He settles painfully into his Mercedes 500 SEL outside the Cowboys Center and dials a number on his cellular phone. Busy. He hangs up and grimaces.
Dorsett is hurt, physically and mentally. His left ankle was nearly ripped off in the season opener against the Giants. He suffered a partially torn ligament in his left knee against Atlanta, and now he is worried about his future. He has never been badly hurt in his entire football career. No surgery, no knee problems. At 5'11" and 185 pounds he is of an endangered species, an exotic sprite who survives in the fissures between mountains. His streak of 93 consecutive starts came to an end on Sept. 29. And here it is the Wednesday before the Redskins game and he can barely jog.
"I am so scared," Dorsett says. "Is this how it ends?"
He rubs his knee; he pulls down his sock and looks at his ankle. "The longer you play this game the more invincible you feel," he says softly, as though talking to his leg. "And then you get this idle time, like now, and you don't really feel a part of anything.... All you know is that the system was here before you got here, and it'll still be here after you're gone. You're just a product to be used. The beat must go on."

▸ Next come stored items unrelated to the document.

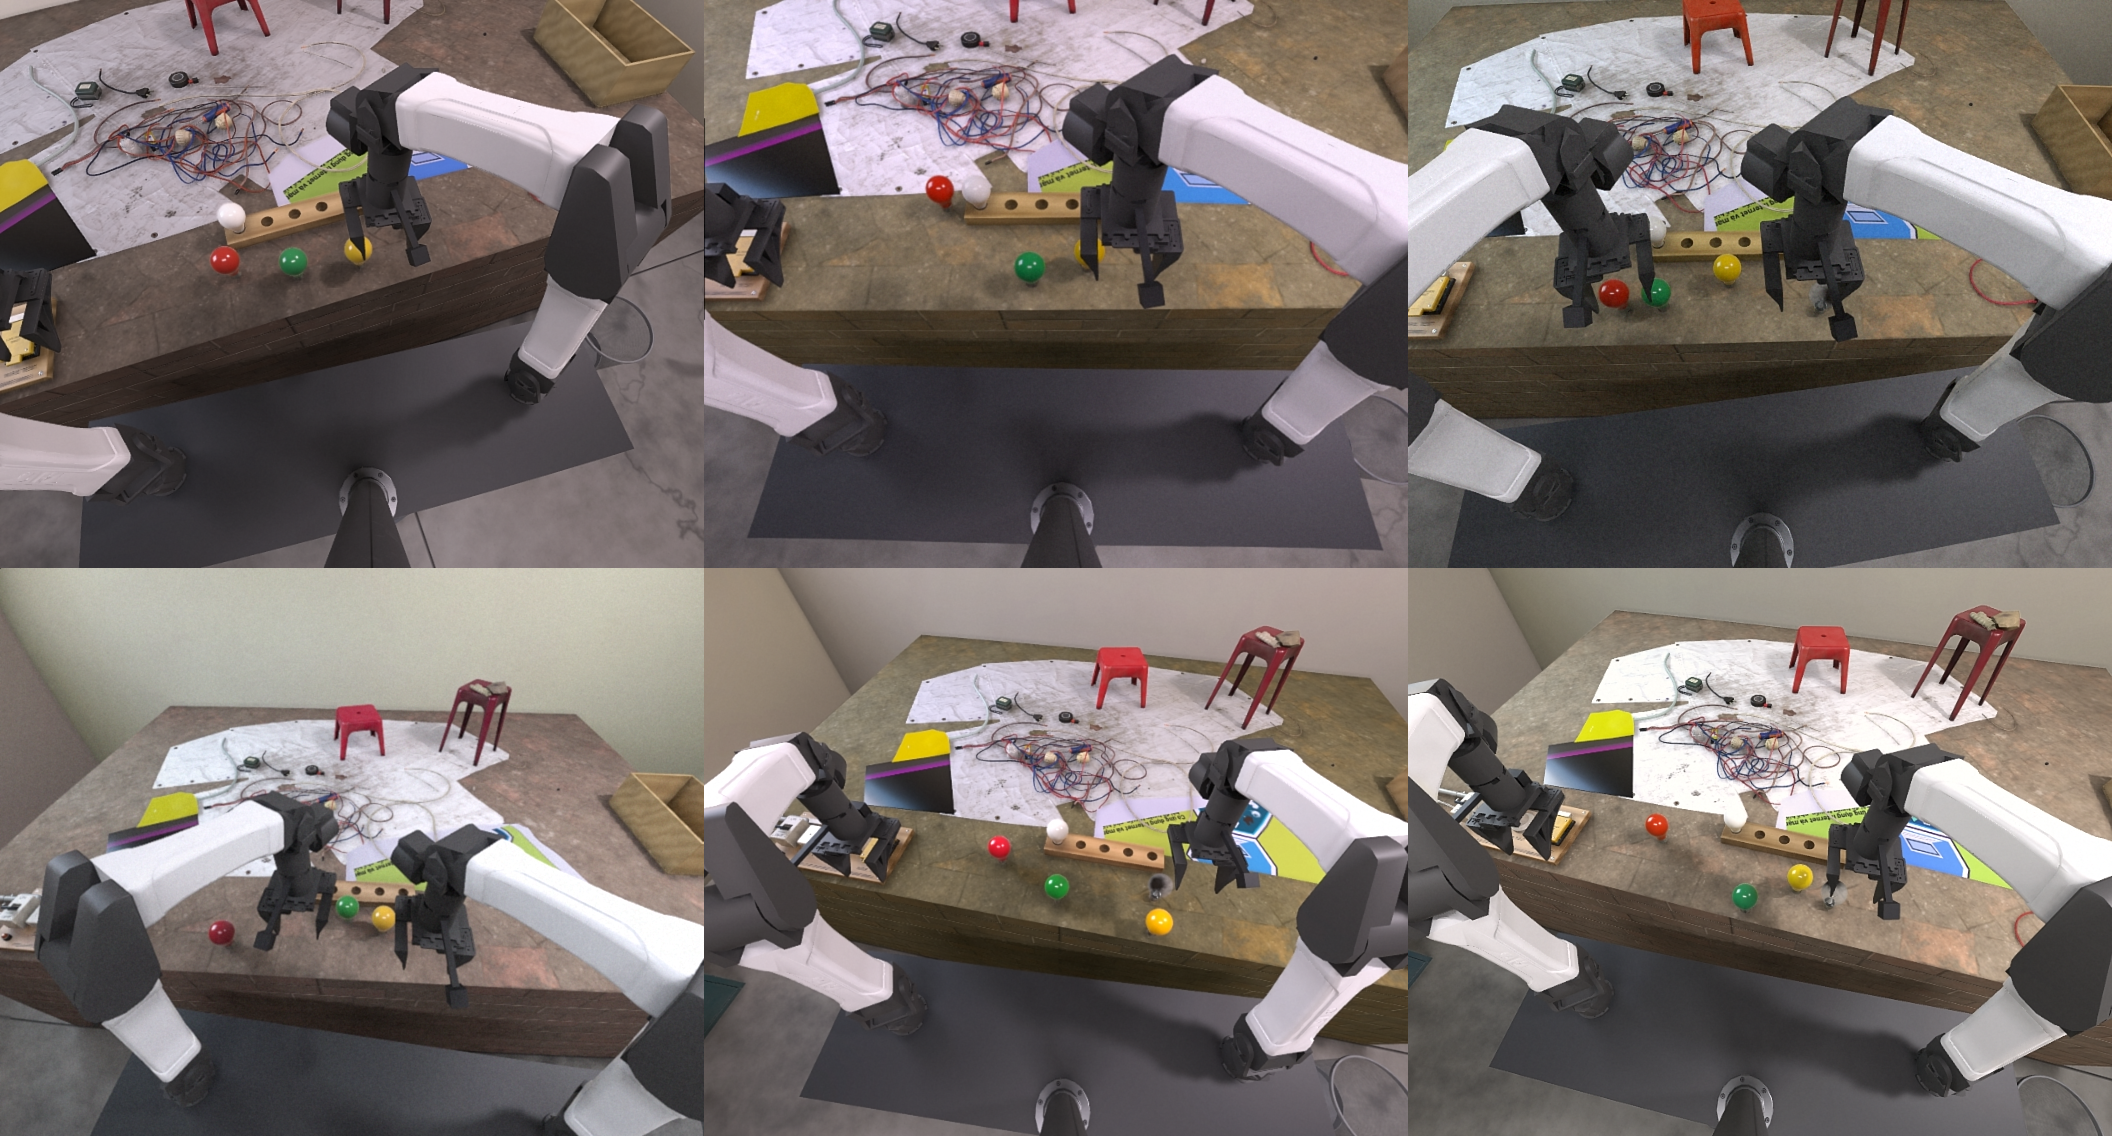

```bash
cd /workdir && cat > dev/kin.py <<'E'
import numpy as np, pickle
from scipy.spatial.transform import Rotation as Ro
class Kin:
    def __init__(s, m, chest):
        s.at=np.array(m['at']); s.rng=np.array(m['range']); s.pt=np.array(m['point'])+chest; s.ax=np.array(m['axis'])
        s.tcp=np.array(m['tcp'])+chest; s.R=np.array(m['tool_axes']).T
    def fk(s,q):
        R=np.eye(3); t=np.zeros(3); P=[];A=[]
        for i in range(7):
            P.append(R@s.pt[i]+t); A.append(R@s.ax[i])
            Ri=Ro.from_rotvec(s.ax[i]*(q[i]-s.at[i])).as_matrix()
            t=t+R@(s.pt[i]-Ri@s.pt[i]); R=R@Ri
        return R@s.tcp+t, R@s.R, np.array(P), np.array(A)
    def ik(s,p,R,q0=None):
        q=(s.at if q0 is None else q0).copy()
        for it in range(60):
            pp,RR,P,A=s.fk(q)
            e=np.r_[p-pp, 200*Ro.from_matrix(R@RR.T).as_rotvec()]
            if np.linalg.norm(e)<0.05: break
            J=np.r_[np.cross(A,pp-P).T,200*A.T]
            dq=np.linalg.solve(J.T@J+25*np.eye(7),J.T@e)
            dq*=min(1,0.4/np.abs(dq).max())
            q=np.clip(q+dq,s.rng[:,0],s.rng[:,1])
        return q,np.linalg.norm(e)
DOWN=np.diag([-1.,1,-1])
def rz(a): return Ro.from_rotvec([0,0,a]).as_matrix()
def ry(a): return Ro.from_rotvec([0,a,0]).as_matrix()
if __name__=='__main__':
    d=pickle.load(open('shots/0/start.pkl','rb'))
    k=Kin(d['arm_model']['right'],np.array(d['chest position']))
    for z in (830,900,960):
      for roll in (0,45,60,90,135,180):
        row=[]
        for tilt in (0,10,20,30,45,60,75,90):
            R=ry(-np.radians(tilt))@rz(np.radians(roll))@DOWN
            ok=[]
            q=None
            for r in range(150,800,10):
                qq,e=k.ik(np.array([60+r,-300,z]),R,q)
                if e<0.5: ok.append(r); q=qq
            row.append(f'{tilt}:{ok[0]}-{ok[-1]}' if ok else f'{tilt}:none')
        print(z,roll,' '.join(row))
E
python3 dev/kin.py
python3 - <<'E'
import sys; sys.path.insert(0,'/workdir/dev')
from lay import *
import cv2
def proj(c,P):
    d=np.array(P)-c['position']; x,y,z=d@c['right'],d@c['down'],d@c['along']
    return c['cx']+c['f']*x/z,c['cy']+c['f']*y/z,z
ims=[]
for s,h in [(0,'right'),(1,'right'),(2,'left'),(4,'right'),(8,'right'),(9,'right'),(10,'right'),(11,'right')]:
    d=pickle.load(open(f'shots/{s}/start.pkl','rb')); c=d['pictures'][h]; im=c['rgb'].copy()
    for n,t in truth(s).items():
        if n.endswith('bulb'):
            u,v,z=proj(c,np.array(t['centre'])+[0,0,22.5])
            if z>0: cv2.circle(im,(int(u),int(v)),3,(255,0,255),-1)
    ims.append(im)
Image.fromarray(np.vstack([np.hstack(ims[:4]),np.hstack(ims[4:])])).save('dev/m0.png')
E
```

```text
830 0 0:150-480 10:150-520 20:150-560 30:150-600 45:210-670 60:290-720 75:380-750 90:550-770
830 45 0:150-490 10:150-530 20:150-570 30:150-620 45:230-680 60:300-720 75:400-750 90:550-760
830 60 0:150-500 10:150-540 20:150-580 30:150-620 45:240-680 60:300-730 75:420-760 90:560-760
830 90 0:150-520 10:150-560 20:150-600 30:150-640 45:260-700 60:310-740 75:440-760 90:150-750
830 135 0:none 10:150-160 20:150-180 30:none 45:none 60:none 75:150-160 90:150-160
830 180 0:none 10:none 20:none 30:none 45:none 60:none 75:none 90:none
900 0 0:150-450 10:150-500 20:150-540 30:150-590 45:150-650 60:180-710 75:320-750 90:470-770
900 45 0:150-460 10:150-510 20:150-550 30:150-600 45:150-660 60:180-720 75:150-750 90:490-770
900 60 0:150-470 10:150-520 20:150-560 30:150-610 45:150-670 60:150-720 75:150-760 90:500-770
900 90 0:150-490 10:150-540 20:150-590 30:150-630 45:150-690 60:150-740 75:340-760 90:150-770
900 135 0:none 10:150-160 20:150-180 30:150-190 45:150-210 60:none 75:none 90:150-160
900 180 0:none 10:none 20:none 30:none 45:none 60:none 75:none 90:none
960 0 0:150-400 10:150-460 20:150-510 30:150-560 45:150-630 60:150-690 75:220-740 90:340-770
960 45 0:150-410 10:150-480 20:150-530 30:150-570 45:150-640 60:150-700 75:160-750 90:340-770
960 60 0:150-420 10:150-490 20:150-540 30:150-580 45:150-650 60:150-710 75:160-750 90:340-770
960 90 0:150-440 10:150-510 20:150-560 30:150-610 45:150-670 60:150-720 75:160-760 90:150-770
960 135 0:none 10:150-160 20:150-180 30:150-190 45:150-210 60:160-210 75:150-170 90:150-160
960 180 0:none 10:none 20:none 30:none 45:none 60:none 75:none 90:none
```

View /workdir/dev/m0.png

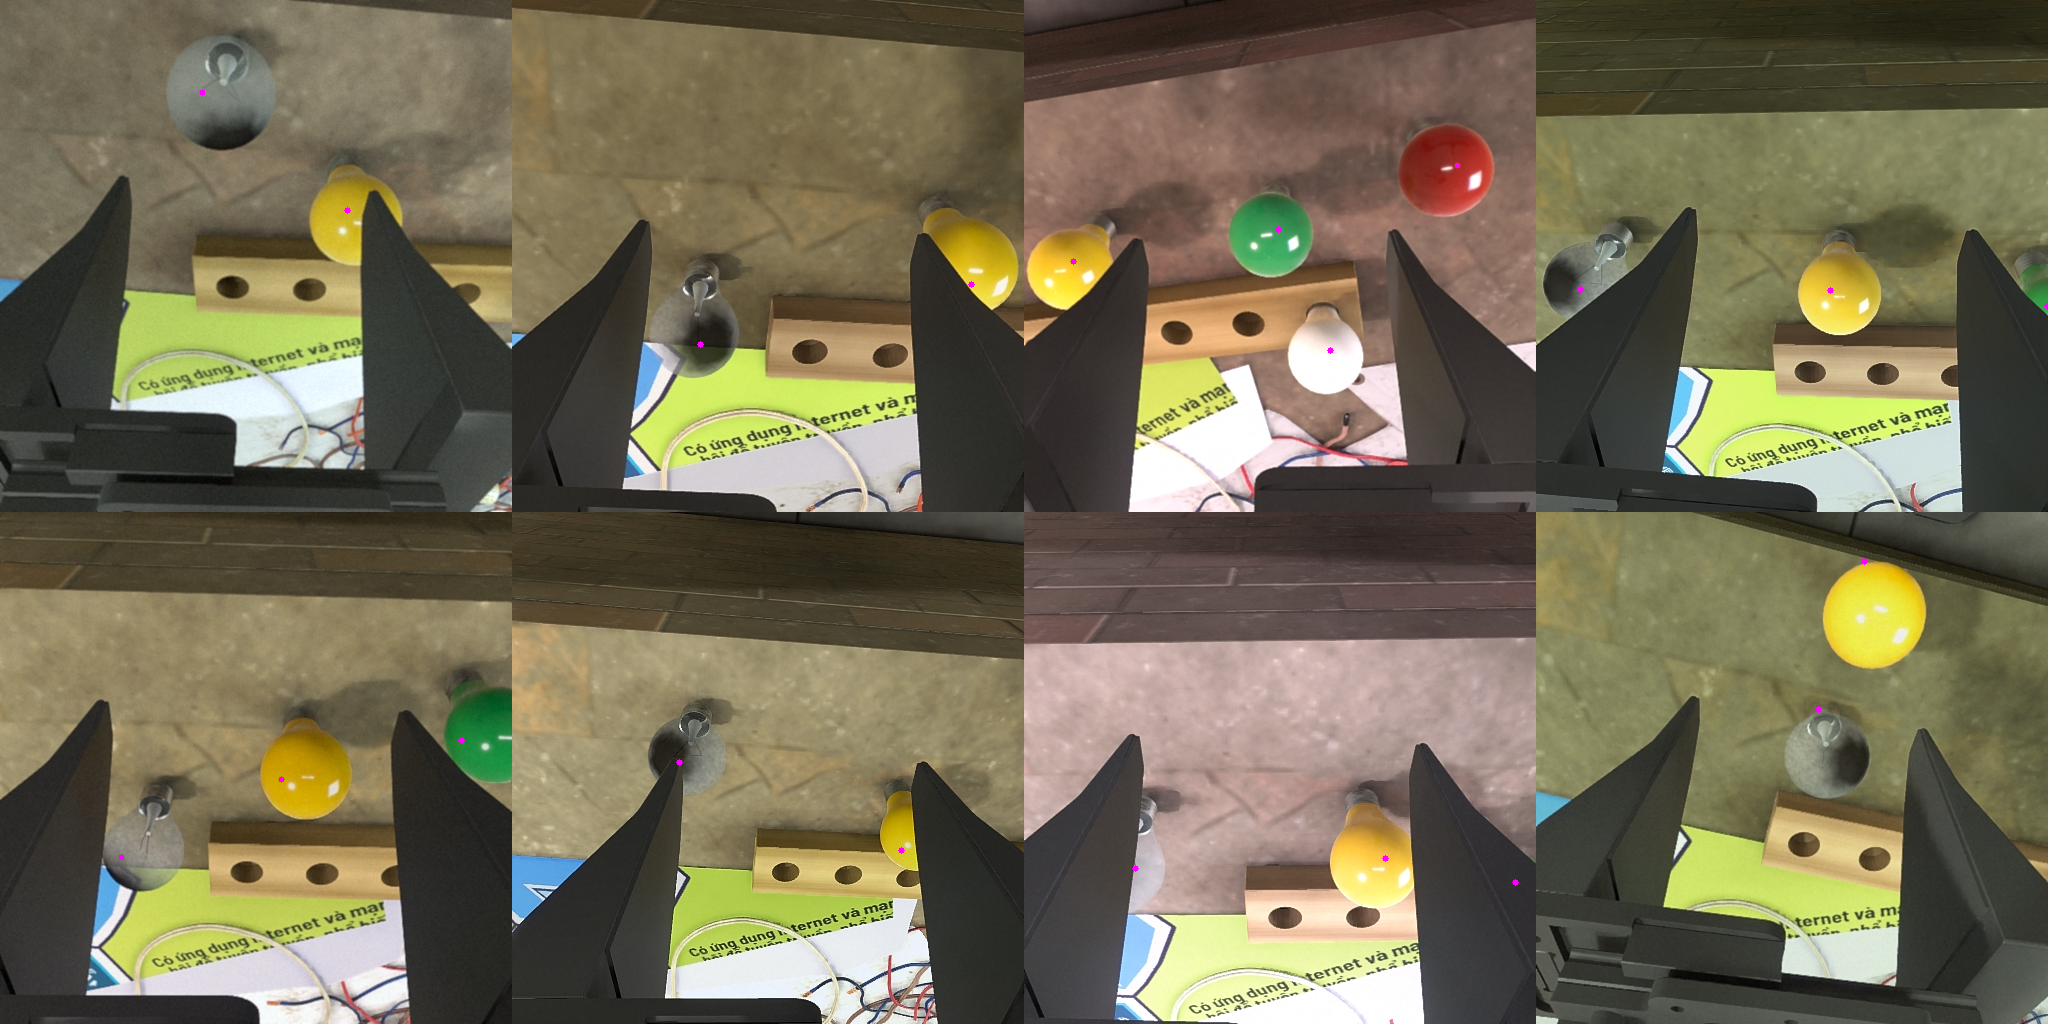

He dials the number again. Still busy. He is trying to get hold of a woman who sells puppies. Chows. "I have just decided I want a chow," he says. "I like them."
He knows that this dog business is insane, that it neatly displays the personality traits that have made his off-field life such a mess—the impetuousness, the failure to plan for the future, the sentimentality that leads him into traps he would never approach on the playing field. But he can't help it.
"I don't know what it is that makes me want a dog," he says. "I know it'll make a mess around the house. I know it'll drive me crazy. And if I'd had it these last two weeks, with my injuries, it would have had to stay in the garage the whole time." He shrugs, drifting to the larger issue. "But...how do I say this?... I'm me. I can't put on airs. I'm not a phony. I know the way I am hurts me more times than it helps. But somehow it's all tied up with my integrity, and my integrity is the last thing I'm going to let you take from me."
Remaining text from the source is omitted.